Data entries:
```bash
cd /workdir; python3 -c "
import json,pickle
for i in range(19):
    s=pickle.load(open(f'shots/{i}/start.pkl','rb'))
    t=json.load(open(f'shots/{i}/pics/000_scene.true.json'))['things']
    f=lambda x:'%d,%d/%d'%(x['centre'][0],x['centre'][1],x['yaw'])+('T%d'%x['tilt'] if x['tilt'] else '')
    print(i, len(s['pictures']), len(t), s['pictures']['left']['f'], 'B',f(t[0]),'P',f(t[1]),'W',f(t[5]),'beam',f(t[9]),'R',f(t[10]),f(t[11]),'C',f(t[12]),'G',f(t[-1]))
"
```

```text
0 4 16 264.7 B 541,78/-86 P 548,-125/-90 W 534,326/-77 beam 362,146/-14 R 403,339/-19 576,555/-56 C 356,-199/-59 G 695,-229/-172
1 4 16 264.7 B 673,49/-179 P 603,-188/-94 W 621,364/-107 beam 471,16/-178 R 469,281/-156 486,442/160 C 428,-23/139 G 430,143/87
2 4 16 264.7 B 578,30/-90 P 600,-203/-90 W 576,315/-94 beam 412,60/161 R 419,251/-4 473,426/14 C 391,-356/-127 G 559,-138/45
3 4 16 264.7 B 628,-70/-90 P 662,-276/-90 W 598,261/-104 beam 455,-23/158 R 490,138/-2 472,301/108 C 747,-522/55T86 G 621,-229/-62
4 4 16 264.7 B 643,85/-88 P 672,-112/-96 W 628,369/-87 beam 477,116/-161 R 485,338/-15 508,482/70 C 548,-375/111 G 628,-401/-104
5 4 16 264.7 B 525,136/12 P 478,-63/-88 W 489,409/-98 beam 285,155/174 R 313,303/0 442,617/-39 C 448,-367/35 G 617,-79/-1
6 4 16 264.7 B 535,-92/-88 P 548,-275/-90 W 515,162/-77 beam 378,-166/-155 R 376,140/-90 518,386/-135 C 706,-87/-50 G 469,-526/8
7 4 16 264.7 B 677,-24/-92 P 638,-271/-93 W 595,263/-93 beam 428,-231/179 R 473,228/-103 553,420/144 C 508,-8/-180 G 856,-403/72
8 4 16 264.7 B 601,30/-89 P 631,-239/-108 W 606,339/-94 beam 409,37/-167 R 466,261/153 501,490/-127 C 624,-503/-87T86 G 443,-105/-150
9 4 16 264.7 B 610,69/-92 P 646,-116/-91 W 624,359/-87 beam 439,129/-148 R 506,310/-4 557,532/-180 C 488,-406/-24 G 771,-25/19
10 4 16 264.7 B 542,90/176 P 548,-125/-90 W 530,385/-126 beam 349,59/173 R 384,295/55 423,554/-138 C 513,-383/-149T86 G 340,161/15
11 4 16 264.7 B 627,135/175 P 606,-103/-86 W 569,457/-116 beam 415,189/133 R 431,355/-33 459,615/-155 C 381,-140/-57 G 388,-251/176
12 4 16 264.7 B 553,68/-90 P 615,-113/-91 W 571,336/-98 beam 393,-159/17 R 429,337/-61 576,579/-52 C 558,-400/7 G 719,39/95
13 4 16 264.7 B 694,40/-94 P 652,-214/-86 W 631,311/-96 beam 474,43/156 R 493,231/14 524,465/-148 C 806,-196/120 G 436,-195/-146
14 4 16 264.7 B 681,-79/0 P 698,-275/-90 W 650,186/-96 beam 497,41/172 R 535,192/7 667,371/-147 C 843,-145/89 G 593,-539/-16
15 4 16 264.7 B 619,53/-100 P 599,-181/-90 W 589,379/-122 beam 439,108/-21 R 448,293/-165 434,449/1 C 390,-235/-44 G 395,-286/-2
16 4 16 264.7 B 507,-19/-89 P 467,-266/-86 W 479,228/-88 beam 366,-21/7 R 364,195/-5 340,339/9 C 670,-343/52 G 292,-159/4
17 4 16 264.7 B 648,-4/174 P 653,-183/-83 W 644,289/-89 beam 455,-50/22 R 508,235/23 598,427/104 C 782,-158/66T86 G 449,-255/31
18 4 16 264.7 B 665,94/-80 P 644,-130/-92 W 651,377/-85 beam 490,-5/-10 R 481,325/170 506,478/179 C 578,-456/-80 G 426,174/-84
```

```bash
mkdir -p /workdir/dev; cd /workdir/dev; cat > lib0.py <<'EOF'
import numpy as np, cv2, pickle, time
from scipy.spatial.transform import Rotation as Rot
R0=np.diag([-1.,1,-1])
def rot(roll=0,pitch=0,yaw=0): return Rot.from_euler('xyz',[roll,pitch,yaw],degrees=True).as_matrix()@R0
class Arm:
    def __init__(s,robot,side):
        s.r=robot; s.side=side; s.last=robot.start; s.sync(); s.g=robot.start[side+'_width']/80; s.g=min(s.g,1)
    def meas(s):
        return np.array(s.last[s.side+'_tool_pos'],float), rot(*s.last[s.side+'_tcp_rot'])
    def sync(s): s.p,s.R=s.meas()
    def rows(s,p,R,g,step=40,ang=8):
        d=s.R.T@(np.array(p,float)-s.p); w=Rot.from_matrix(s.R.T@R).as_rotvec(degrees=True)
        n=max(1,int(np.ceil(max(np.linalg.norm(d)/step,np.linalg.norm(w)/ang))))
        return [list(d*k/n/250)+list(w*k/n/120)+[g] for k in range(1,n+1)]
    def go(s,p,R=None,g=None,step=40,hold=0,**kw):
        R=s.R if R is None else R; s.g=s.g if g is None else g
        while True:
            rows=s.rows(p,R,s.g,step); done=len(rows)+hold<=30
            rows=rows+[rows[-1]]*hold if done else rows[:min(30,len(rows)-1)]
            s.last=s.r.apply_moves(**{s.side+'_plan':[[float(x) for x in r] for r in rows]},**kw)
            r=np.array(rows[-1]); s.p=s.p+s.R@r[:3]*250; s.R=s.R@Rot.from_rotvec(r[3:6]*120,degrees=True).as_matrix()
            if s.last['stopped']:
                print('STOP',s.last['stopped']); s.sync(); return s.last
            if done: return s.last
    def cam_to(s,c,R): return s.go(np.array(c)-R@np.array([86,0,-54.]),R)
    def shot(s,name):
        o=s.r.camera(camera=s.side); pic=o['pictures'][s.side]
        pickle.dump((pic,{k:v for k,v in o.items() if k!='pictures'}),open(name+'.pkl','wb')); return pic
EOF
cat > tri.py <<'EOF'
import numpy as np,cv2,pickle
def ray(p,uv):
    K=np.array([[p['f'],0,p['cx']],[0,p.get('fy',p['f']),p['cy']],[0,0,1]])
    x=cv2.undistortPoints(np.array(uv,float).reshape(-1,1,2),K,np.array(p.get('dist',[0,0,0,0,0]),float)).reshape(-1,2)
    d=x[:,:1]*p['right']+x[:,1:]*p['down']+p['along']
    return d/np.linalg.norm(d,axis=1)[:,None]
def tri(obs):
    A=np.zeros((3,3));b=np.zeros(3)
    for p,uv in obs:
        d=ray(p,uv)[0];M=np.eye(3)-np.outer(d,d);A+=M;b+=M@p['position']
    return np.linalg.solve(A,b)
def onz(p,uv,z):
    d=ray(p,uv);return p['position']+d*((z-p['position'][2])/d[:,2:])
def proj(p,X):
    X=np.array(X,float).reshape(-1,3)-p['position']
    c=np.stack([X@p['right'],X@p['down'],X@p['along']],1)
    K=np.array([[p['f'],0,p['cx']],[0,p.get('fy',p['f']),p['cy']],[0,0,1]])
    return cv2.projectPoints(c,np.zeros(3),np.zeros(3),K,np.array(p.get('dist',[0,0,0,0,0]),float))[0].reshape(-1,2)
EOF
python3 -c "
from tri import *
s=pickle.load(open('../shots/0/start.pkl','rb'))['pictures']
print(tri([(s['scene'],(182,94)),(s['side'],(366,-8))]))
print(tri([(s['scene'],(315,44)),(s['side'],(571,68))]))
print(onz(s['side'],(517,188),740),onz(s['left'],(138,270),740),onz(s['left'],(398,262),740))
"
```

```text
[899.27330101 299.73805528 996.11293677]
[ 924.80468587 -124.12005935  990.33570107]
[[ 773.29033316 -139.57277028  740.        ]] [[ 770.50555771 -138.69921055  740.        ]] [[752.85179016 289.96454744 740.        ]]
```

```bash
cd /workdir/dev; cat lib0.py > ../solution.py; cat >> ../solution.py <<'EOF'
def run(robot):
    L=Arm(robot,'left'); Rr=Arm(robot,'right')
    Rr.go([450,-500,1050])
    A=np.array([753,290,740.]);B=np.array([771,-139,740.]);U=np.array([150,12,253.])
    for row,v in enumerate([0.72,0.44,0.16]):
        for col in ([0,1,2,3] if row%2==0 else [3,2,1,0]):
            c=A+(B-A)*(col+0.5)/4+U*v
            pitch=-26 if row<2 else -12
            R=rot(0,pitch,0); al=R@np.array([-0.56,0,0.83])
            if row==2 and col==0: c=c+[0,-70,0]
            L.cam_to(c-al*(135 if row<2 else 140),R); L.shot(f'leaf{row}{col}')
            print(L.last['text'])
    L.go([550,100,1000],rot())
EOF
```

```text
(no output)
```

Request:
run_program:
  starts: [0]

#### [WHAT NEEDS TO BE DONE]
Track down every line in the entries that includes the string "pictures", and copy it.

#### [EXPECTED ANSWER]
    print(i, len(s['pictures']), len(t), s['pictures']['left']['f'], 'B',f(t[0]),'P',f(t[1]),'W',f(t[5]),'beam',f(t[9]),'R',f(t[10]),f(t[11]),'C',f(t[12]),'G',f(t[-1]))
        o=s.r.camera(camera=s.side); pic=o['pictures'][s.side]
        pickle.dump((pic,{k:v for k,v in o.items() if k!='pictures'}),open(name+'.pkl','wb')); return pic
s=pickle.load(open('../shots/0/start.pkl','rb'))['pictures']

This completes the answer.